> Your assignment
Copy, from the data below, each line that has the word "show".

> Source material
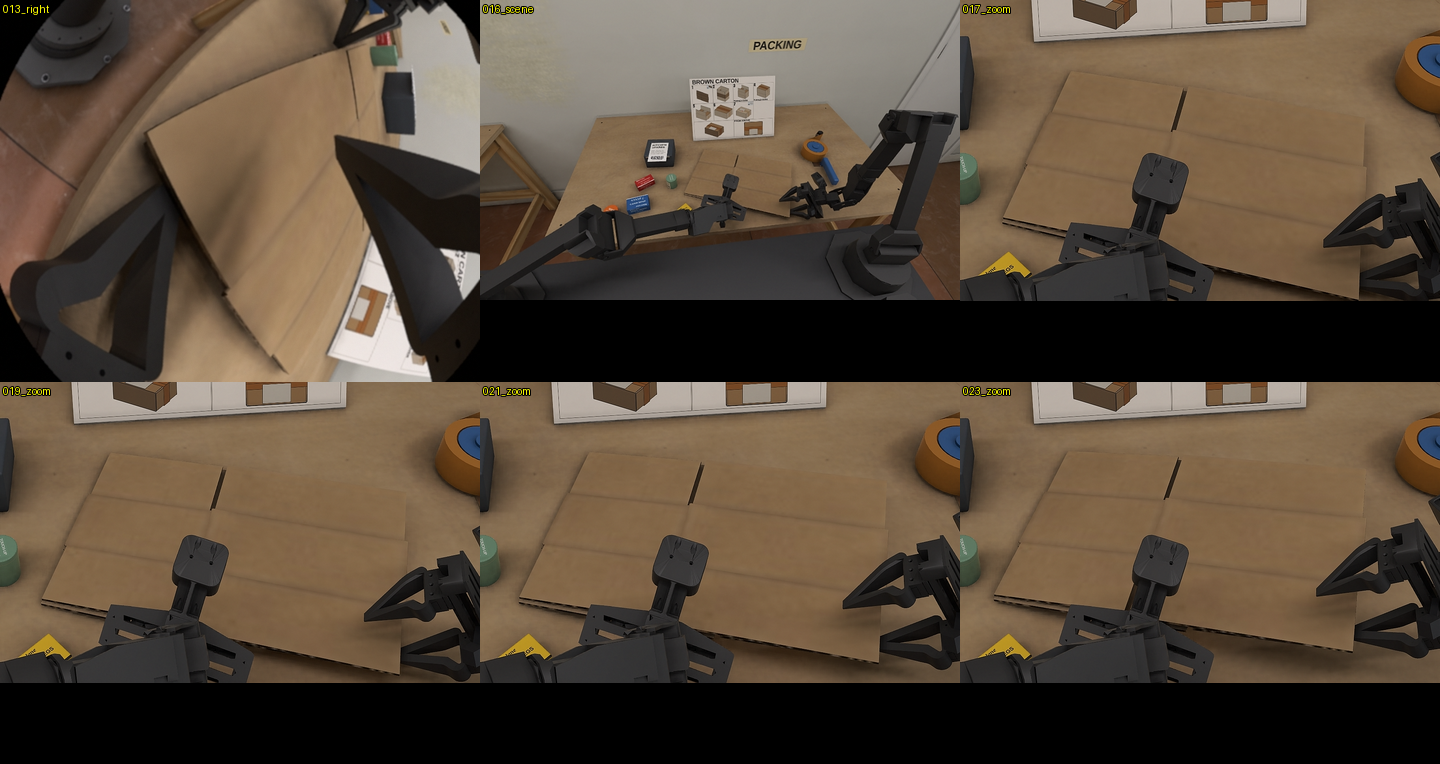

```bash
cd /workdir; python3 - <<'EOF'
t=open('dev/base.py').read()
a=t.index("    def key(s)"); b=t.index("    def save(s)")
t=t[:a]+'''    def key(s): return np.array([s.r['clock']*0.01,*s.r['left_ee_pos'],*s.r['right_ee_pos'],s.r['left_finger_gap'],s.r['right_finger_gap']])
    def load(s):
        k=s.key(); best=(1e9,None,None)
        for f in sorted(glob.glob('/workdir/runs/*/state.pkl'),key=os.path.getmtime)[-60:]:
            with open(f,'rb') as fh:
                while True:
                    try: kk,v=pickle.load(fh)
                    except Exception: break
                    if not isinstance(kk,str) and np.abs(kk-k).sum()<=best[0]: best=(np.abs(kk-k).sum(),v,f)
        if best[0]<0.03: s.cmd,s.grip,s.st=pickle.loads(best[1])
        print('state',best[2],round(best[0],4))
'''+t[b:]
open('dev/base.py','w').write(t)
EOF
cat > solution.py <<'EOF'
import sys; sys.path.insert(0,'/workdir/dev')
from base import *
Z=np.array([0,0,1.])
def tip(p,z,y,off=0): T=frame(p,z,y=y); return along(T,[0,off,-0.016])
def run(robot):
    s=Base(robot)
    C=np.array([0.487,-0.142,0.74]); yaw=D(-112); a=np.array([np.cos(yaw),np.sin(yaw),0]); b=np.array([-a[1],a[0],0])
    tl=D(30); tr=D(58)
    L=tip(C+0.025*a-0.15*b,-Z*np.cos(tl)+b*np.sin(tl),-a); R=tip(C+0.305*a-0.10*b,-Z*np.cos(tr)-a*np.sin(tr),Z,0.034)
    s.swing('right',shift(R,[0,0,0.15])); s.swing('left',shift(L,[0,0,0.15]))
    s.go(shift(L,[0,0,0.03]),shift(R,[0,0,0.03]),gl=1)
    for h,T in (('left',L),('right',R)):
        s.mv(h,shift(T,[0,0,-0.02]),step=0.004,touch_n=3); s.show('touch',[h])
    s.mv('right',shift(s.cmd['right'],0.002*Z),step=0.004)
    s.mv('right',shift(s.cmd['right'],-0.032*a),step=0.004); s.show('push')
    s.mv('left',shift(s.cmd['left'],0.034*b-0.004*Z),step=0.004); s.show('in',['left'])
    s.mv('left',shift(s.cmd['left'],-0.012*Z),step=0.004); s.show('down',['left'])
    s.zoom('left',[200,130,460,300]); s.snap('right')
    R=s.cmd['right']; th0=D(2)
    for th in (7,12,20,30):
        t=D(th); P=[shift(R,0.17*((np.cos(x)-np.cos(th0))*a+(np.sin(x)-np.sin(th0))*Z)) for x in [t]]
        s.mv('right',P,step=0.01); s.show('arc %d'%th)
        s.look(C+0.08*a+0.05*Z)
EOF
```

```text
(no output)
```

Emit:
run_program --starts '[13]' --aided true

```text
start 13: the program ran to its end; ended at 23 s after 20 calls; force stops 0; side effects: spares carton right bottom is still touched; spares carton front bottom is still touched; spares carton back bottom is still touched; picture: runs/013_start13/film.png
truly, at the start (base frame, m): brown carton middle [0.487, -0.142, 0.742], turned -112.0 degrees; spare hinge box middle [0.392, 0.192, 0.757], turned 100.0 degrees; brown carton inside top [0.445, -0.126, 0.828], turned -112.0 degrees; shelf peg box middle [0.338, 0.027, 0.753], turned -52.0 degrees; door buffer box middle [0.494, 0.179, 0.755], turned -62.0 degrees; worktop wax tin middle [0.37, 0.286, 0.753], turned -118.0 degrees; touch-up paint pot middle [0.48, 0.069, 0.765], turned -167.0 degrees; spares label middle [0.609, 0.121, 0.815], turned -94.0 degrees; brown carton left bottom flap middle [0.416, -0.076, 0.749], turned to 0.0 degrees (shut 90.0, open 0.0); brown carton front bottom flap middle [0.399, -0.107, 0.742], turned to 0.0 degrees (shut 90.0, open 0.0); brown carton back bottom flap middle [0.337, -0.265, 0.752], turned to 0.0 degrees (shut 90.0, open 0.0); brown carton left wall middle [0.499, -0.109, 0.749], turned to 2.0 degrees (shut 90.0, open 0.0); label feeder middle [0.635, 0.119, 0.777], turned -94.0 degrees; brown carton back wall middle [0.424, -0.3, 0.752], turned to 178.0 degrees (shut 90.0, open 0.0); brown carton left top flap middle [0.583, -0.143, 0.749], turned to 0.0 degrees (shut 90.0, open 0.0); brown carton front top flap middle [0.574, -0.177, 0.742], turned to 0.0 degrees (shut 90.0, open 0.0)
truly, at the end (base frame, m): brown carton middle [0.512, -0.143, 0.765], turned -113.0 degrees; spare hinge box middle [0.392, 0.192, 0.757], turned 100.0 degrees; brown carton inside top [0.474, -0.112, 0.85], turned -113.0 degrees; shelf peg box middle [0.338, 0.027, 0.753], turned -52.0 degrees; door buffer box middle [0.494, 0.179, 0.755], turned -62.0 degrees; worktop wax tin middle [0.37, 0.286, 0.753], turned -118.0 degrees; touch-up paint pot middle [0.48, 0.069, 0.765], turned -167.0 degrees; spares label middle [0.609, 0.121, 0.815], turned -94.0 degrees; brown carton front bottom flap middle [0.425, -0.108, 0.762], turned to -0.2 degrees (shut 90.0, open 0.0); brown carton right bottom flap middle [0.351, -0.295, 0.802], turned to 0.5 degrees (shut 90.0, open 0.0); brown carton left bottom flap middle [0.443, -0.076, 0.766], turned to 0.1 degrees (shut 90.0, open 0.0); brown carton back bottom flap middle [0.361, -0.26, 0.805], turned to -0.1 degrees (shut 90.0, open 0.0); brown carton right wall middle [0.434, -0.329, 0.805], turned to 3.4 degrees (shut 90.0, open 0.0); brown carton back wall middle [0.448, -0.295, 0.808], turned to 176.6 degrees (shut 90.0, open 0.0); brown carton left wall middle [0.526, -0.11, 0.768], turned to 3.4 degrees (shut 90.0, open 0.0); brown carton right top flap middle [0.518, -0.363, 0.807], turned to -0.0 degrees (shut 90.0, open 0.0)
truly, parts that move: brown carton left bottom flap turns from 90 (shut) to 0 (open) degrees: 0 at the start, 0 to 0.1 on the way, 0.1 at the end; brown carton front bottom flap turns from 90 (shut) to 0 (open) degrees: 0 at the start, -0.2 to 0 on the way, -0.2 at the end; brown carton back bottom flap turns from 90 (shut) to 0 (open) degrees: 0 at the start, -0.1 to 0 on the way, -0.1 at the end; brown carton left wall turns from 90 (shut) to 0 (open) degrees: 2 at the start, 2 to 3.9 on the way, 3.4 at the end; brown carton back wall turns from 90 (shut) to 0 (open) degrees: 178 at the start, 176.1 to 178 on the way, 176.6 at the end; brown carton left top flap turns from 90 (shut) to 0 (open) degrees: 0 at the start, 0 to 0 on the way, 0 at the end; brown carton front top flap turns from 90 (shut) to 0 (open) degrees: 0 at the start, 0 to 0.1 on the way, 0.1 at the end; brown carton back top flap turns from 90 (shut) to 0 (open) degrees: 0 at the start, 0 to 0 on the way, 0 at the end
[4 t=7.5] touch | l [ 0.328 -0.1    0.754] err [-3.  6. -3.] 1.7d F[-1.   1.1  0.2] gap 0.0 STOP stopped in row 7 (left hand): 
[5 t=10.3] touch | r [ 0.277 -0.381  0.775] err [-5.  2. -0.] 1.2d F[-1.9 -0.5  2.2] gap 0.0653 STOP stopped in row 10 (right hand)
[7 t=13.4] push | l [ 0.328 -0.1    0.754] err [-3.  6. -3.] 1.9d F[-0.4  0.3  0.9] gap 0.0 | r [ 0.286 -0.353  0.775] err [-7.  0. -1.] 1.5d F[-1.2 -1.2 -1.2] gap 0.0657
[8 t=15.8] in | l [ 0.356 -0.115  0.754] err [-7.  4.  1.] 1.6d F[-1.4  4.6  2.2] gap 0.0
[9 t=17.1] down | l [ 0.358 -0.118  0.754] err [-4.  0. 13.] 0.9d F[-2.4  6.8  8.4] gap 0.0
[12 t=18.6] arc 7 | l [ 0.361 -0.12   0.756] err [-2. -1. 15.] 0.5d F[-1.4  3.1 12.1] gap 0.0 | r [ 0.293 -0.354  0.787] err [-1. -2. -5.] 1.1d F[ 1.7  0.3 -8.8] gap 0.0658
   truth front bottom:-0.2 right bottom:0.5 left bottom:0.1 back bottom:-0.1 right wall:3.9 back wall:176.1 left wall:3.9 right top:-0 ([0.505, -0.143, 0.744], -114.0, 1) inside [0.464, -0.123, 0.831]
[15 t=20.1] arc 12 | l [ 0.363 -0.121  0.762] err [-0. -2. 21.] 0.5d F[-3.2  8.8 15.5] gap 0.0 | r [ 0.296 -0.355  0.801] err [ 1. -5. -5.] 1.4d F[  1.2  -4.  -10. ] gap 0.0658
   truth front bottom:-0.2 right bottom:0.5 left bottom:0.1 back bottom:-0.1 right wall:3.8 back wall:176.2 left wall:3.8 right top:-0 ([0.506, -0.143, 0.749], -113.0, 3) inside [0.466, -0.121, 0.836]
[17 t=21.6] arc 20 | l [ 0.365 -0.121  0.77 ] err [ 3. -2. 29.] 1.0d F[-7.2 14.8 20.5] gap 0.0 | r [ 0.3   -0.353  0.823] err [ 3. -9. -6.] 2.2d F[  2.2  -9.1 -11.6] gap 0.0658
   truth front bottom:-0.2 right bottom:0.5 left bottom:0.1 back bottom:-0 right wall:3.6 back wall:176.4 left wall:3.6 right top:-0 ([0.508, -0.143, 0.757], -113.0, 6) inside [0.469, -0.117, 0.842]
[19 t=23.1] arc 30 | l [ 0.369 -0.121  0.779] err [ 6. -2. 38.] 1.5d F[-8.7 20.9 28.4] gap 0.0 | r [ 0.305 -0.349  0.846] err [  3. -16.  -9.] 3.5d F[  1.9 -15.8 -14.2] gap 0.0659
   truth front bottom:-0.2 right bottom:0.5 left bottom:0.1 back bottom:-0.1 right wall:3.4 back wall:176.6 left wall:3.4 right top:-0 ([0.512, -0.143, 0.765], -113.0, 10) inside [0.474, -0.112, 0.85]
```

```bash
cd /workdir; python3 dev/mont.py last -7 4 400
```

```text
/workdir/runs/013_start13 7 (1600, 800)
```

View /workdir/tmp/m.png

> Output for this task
        s.mv(h,shift(T,[0,0,-0.02]),step=0.004,touch_n=3); s.show('touch',[h])
    s.mv('right',shift(s.cmd['right'],-0.032*a),step=0.004); s.show('push')
    s.mv('left',shift(s.cmd['left'],0.034*b-0.004*Z),step=0.004); s.show('in',['left'])
    s.mv('left',shift(s.cmd['left'],-0.012*Z),step=0.004); s.show('down',['left'])
        s.mv('right',P,step=0.01); s.show('arc %d'%th)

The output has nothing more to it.